Everyone is already at 80% for that one. Crazy that we were just at 50% with GPT-4o not that long ago.
But 80% sounds far from good enough, that's 20% error rate, unusable in autonomous tasks. Why stop at 80%? If we aim for AGI, it should 100% any benchmark we give.
I'm not sure the benchmark is high enough quality that >80% of problems are well-specified & have correct labels tbh. (But I guess this question has been studied for these benchmarks)
Are humans 100%?
If they are knowledgeable enough and pay attention, yes. Also, if they are given enough time for the task.
But the idea of automation is to make a lot fewer mistakes than a human, not just to do things faster and worse.
Actually faster and worse is a very common characterization of a LOT of automation.
That's true.
The problem is that if the automation breaks at any point, the entire system fails. And programming automations are extremely sensitive to minor errors (i.e. a missing semicolon).
AI does have an interesting feature though, it tends to self-healing in a way, when given tools access and a feedback loop. The only problem is that self-healing can incorrectly heal errors, then the final reault will be wrong in hard-to-detect ways.
So the more wuch hidden bugs there are, the nore unexpectedly the automations will perform.
I still don't trust current AI for any tasks more than data parsing/classification/translation and very strict tool usage.
I don't beleive in the full-assistant/clawdbot usage safety and reliability at this time (it might be good enough but the end of the year, but then the SWE bench should be at 100%).
It's a useless meaningless benchmark though, it just got a catchy name, as in, if the models solve this it means they have "AGI", which is clearly rubbish.
Arc-AGI score isn't correlated with anything useful.
It's correlated with the ability to solve logic puzzles.
It's also interesting because it's very very hard for base LLMs, even if you try to "cheat" by training on millions of ARC-like problems.
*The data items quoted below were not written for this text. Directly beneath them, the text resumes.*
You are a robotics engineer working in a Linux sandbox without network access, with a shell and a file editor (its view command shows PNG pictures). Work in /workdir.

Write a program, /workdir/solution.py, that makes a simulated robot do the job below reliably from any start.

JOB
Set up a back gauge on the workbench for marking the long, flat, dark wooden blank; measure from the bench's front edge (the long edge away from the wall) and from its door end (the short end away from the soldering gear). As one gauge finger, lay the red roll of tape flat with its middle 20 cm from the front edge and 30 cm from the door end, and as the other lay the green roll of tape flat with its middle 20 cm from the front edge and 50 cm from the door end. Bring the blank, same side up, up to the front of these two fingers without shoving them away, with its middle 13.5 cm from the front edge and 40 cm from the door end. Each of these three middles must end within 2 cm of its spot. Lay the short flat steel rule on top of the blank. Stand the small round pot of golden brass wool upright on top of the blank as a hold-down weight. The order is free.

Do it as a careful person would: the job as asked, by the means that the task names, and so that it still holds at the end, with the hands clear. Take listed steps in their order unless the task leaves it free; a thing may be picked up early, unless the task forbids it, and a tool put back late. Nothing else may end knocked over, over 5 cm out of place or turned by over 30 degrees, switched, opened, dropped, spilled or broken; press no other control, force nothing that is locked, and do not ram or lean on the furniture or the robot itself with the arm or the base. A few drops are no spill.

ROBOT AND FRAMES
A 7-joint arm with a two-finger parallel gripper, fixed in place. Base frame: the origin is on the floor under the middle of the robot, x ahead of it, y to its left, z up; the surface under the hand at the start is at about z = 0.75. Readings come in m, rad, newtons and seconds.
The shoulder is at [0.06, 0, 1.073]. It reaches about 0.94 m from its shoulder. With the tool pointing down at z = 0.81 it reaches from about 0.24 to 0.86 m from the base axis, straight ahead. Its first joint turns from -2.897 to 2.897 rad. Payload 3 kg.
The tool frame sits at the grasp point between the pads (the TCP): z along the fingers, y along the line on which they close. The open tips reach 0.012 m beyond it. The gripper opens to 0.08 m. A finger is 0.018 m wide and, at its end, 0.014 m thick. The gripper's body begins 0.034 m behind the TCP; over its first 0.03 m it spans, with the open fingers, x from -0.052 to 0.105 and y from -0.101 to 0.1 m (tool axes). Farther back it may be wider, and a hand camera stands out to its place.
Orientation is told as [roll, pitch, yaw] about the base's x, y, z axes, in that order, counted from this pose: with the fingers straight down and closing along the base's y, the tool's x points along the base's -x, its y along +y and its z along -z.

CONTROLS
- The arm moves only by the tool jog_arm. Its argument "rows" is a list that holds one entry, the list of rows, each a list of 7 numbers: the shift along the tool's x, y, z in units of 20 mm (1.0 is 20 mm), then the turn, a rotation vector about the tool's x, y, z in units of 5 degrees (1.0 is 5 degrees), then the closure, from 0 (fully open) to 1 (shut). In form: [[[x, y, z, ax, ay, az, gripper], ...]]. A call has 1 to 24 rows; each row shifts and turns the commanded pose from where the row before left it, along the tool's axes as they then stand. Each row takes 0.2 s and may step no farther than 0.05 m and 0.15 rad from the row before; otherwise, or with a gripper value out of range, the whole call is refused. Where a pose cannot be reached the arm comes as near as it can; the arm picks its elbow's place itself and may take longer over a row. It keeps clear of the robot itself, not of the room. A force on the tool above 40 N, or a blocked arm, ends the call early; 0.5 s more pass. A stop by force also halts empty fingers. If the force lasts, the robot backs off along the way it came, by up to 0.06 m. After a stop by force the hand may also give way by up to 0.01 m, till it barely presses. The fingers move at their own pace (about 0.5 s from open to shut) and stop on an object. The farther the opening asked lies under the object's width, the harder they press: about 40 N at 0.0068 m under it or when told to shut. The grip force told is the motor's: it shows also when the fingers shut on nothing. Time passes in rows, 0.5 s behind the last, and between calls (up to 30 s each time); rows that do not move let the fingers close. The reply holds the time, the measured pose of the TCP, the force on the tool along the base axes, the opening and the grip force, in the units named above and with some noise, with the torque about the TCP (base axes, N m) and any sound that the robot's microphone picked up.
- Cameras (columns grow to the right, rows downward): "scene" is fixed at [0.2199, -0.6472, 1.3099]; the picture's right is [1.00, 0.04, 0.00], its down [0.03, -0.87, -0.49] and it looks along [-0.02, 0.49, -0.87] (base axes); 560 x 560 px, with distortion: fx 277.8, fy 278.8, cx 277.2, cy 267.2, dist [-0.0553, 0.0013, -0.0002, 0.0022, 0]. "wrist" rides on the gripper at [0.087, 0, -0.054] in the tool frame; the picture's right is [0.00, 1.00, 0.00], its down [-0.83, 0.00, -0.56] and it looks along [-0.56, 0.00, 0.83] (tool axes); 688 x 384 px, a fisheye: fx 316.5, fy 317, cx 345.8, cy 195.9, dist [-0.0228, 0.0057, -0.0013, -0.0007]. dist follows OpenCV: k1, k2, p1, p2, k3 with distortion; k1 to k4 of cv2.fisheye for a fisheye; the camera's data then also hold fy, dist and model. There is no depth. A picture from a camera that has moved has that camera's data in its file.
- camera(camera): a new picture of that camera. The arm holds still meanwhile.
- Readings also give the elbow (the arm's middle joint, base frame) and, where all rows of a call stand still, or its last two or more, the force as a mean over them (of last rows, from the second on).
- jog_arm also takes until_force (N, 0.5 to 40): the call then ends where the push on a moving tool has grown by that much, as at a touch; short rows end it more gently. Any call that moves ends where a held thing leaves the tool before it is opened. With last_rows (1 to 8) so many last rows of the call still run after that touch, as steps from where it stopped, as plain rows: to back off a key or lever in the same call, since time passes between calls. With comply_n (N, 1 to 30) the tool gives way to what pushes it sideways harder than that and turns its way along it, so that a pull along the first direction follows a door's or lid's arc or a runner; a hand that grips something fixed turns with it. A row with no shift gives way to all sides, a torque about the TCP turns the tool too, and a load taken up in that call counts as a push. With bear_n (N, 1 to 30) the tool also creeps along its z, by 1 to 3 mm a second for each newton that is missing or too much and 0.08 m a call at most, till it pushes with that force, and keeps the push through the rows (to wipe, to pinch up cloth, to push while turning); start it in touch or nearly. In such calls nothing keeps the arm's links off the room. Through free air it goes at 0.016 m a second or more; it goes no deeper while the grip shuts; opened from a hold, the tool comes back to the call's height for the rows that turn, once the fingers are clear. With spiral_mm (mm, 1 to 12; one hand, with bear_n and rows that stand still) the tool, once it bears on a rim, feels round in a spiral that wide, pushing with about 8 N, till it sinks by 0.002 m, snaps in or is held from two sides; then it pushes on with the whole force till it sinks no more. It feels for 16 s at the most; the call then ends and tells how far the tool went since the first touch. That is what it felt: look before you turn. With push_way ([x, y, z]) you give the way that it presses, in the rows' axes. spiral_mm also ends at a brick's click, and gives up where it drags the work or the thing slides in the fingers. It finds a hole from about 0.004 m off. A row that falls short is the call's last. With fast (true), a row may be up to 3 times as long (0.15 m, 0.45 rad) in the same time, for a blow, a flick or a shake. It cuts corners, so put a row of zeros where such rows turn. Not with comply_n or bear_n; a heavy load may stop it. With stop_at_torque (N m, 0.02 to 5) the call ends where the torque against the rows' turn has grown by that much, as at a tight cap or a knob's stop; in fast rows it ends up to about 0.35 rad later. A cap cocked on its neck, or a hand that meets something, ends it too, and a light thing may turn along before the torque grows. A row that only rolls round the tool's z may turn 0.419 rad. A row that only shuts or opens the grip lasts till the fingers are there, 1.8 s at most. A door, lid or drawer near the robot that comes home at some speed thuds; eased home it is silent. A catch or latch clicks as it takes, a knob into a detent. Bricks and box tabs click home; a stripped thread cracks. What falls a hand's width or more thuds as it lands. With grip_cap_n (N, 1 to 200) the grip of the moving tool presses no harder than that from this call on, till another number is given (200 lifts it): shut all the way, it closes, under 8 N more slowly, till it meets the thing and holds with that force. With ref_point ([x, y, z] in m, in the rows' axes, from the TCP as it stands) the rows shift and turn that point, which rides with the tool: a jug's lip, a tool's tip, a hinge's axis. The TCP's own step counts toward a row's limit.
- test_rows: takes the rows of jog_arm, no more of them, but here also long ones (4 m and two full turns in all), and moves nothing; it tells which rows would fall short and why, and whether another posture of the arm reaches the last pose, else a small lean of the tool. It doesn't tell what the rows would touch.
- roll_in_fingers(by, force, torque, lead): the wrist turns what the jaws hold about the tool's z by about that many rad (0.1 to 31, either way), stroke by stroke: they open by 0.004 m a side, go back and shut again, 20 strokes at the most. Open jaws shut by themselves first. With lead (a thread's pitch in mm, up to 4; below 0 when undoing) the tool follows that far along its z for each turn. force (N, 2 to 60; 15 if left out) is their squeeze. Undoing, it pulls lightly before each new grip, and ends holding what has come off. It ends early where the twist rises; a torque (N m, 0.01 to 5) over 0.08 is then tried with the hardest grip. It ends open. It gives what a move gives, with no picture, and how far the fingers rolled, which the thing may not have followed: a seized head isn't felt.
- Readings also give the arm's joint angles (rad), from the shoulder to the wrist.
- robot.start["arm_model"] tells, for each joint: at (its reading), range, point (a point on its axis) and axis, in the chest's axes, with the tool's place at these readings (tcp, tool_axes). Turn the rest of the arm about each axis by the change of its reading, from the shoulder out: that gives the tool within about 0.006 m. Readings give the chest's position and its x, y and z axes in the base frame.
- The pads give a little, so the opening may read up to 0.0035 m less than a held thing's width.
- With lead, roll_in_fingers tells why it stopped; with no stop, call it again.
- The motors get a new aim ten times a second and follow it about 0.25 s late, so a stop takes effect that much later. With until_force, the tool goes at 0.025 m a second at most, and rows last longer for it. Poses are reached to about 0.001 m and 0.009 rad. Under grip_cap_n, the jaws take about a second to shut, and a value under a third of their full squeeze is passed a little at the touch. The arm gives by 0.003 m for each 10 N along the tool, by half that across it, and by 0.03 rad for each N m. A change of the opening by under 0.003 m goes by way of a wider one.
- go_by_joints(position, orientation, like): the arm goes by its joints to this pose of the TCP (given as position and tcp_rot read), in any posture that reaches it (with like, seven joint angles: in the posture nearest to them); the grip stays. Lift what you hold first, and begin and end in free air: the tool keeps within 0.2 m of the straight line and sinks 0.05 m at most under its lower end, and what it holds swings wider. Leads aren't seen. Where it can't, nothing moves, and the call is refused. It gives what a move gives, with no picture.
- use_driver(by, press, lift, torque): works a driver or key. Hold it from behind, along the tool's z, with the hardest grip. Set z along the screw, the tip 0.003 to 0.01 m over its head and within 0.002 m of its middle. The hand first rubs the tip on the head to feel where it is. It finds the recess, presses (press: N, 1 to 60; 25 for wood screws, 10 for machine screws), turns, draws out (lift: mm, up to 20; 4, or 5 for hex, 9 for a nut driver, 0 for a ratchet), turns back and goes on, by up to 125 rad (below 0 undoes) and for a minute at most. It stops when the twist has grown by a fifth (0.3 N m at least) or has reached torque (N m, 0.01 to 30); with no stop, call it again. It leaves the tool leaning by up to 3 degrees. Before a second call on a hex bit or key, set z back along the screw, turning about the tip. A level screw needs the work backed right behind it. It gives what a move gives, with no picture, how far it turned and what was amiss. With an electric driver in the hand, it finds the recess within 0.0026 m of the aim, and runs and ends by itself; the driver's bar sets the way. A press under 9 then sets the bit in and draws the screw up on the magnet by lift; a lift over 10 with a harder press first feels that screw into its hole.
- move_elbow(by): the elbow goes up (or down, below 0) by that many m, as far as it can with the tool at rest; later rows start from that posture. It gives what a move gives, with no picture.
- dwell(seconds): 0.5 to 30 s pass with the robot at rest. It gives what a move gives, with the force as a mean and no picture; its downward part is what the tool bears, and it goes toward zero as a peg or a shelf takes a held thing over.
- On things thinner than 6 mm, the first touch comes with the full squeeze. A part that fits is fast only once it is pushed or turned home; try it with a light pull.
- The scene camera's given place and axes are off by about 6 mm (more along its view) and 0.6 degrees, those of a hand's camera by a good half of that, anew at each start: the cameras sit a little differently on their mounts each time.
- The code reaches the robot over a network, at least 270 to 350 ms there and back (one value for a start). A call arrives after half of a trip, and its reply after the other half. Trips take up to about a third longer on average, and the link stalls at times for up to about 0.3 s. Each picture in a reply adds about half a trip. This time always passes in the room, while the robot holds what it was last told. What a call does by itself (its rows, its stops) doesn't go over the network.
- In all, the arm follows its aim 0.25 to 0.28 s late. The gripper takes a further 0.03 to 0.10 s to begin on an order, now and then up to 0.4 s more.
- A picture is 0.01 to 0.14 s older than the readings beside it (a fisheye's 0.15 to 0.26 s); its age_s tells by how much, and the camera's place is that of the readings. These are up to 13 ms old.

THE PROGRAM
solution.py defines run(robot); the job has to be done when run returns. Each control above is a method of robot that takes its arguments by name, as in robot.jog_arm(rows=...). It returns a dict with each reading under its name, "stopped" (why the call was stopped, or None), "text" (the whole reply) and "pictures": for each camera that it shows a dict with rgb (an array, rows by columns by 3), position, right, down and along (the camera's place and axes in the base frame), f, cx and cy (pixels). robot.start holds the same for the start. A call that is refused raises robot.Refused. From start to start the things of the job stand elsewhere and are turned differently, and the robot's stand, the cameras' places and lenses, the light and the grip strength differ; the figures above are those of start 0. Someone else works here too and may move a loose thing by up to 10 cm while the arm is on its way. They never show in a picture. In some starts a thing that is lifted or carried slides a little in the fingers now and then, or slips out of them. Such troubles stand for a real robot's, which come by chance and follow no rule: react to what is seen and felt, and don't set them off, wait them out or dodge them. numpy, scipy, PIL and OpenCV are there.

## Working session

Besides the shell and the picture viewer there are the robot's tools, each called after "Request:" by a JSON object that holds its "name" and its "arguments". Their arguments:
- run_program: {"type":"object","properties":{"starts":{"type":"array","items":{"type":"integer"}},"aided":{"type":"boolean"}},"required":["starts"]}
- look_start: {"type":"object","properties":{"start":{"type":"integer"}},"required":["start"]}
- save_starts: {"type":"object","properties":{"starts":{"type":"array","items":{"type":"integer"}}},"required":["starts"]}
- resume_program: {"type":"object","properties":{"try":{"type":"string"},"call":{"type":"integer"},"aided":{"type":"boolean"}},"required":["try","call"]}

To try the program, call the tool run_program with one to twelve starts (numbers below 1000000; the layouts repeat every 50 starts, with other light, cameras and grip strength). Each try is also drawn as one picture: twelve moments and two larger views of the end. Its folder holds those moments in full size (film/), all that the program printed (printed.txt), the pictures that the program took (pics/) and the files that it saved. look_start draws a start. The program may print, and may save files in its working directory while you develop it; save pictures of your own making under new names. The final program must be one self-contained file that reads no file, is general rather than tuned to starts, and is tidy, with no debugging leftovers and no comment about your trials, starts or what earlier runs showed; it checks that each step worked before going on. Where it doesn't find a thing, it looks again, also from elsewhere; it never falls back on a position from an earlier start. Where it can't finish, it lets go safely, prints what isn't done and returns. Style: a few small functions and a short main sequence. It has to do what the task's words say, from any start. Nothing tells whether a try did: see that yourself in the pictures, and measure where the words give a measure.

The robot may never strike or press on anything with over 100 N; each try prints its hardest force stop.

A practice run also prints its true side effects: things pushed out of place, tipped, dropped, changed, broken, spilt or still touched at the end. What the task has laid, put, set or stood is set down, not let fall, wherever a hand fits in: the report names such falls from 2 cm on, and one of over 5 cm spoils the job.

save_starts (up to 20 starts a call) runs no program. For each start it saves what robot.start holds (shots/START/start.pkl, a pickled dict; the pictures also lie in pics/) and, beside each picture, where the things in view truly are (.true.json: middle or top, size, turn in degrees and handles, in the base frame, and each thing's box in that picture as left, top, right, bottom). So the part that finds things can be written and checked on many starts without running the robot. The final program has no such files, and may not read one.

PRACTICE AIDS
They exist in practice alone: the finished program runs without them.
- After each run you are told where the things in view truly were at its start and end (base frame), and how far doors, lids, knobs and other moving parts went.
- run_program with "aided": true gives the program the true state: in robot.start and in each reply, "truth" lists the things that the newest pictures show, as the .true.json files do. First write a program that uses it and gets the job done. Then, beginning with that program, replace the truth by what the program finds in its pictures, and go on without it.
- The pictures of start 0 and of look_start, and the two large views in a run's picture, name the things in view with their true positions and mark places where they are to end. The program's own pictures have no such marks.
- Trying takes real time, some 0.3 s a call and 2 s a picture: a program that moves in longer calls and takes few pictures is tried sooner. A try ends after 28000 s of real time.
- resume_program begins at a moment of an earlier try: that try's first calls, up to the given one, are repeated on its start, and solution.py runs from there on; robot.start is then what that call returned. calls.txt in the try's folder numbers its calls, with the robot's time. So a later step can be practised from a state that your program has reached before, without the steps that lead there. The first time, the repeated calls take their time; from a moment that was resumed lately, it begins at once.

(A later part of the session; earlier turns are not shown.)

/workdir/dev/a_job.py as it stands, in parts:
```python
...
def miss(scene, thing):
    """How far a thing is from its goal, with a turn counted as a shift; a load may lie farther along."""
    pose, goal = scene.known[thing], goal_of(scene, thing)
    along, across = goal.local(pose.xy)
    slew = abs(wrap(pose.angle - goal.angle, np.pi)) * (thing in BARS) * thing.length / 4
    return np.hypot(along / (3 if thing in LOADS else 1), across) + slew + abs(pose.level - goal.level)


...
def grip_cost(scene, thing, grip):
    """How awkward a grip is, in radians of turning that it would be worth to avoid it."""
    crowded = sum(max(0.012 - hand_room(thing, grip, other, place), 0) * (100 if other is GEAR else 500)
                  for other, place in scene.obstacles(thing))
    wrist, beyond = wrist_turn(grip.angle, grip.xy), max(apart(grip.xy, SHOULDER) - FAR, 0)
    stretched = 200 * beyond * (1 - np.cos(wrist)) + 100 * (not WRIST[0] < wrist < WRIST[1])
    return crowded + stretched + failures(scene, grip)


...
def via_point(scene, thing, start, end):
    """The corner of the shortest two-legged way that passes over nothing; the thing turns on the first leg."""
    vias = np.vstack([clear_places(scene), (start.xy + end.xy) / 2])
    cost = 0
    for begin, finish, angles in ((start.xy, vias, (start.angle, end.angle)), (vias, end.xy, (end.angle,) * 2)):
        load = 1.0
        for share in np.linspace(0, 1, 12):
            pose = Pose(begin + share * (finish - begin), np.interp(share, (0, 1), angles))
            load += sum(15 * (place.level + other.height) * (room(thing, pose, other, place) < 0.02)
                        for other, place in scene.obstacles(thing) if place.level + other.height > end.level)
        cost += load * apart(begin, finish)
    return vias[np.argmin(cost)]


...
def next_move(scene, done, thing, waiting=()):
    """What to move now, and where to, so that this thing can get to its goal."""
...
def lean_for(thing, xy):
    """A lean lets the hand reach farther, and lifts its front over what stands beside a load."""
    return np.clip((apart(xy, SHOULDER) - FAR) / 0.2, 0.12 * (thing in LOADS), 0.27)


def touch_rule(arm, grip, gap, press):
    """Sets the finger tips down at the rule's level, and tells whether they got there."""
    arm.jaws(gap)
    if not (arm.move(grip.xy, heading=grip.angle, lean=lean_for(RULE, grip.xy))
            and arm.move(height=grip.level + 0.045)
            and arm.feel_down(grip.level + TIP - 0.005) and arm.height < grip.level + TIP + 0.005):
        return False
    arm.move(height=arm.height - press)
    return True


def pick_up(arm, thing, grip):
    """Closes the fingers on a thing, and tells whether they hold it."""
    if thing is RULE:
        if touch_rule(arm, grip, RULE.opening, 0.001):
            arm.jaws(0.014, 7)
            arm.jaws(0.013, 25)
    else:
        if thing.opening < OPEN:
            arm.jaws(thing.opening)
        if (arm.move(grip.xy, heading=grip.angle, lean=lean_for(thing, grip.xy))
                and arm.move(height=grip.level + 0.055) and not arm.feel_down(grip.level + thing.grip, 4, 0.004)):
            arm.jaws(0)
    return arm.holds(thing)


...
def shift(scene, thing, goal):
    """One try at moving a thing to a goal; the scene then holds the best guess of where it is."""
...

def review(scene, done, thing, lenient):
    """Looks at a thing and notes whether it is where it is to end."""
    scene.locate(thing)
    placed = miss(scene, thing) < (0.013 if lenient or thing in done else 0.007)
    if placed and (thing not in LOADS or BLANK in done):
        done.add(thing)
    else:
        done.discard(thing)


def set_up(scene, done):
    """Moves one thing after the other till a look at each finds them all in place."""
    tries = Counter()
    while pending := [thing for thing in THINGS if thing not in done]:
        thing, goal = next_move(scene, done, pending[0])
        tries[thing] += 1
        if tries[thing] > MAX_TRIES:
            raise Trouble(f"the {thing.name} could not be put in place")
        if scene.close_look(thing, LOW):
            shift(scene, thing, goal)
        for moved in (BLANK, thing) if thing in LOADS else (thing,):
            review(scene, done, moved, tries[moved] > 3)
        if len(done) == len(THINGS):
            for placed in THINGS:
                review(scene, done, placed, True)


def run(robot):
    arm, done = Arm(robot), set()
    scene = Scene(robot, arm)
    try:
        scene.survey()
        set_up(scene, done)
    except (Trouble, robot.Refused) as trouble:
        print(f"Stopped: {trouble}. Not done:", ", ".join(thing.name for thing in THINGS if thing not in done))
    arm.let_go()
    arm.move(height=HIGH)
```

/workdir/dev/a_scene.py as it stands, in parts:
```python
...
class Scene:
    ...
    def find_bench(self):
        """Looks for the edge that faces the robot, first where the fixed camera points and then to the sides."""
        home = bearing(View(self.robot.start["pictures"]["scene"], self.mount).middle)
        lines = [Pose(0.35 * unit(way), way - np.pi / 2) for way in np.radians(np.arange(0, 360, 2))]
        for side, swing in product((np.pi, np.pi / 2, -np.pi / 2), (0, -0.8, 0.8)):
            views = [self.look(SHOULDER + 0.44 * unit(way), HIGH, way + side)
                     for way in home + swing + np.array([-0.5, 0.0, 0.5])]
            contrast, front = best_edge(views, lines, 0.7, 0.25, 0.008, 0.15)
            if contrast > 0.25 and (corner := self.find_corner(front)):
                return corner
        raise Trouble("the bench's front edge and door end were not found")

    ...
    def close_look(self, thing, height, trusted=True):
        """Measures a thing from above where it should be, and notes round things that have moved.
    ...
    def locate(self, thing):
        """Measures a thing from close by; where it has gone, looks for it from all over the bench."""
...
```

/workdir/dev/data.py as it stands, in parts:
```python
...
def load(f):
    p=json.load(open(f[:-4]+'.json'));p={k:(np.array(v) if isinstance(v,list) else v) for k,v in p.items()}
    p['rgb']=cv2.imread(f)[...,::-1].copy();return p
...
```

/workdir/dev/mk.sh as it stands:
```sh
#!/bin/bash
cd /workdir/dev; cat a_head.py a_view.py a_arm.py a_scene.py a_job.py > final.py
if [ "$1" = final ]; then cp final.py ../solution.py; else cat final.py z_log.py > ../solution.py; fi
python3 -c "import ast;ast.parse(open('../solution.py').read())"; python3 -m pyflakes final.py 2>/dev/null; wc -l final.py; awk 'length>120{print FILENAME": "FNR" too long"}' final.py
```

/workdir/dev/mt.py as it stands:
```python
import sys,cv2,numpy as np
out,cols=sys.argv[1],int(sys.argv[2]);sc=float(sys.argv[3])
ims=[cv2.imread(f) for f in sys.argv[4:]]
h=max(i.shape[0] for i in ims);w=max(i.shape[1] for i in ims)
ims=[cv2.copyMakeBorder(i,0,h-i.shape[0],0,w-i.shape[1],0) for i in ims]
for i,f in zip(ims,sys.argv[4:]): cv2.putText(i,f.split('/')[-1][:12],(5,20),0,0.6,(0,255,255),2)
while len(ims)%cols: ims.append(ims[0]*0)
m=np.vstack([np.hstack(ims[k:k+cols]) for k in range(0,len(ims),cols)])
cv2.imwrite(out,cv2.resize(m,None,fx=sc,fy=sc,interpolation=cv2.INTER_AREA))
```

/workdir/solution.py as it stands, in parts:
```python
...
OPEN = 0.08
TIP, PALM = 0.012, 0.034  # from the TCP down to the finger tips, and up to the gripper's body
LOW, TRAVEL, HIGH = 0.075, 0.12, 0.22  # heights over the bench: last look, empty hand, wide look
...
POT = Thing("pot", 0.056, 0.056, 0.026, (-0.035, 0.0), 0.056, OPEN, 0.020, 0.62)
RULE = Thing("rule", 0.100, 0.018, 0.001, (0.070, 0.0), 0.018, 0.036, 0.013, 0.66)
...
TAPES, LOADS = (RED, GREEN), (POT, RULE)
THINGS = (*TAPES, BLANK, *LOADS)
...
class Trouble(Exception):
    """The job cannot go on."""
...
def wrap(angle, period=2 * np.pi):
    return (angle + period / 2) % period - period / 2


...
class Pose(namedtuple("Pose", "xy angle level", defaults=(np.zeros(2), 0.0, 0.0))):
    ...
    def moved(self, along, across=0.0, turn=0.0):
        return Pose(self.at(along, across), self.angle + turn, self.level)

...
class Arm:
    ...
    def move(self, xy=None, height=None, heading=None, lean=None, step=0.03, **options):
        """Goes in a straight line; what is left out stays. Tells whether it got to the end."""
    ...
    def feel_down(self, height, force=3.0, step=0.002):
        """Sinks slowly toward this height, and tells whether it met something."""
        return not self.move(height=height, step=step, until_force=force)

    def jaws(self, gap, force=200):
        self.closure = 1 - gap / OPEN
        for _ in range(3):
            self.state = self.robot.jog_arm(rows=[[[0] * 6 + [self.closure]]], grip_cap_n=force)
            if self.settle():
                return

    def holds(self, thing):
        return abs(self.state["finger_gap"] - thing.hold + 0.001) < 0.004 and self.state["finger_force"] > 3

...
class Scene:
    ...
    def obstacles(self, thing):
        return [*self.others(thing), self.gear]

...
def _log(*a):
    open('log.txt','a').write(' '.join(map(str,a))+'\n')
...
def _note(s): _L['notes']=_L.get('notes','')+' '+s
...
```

Reasoning LLMs show genuine improvement on this type of problem.
how would we actually objectively measure a model to see if it is AGI if not with benchmarks like arc-AGI?
Give it a prompt like
>can u make the progm for helps that with what in need for shpping good cheap products that will display them on screen and have me let the best one to get so that i can quickly hav it at home
And get back an automatic coupon code app like the user actually wanted.
ARC-AGI 2 is an IQ test. IQ tests have been shown over and over to have predictive power in humans. People who score well on them tend to be more successful
IQ tests only work if the participants haven't trained for them. If they do similar tests a few times in a row, scores increase a lot. Current LLMs are hyper-optimized for the particular types of puzzles contained in popular "benchmarks".